ERP is an industry term for Enterprise Resource Planning. ERP is an information system software that integrates departments and functions across an organization into one computer system. ERP runs off a single database, enabling various departments to share information and communicate with each other. ERP systems comprise function specific modules, designed to interact with the other modules. A properly planned ERP solution can facilitate zero redundancy, helping you to increase your organization's efficiency and productivity.

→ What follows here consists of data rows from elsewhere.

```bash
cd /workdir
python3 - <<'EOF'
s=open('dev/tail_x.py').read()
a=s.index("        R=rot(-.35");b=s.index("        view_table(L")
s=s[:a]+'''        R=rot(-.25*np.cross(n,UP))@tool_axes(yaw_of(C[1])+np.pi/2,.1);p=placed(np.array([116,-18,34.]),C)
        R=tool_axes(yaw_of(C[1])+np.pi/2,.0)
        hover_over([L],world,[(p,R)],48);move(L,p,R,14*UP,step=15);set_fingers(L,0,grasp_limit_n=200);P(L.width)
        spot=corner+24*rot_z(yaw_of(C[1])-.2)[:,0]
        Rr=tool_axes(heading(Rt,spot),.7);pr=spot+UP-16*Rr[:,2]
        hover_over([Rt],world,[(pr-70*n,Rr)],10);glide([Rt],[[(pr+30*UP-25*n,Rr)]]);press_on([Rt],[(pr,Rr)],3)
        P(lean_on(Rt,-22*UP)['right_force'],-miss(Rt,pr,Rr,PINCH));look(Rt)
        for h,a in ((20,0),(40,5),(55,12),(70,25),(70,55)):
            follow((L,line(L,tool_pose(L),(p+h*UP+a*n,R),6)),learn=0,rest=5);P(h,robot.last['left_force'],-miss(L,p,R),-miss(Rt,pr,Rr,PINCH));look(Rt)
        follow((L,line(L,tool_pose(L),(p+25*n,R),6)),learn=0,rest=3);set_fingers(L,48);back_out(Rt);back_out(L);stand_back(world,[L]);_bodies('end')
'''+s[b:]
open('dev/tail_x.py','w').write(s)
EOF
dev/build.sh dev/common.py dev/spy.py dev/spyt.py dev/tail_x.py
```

The term enterprise resource planning was coined in the early 1990s. The ERP project yields a software solution integrating information and business processes to enable sharing throughout an organization of information entered once in a database. While ERP had its origins in manufacturing and production planning systems, the scope of ERP offerings expanded in the mid-1990s to include other back-office functions such as order management, financial management, asset management, and human resources management. The range of functionality of ERP systems has further expanded in recent years to include more applications, such as grants management, marketing automation, electronic commerce, student systems, and supply chain systems.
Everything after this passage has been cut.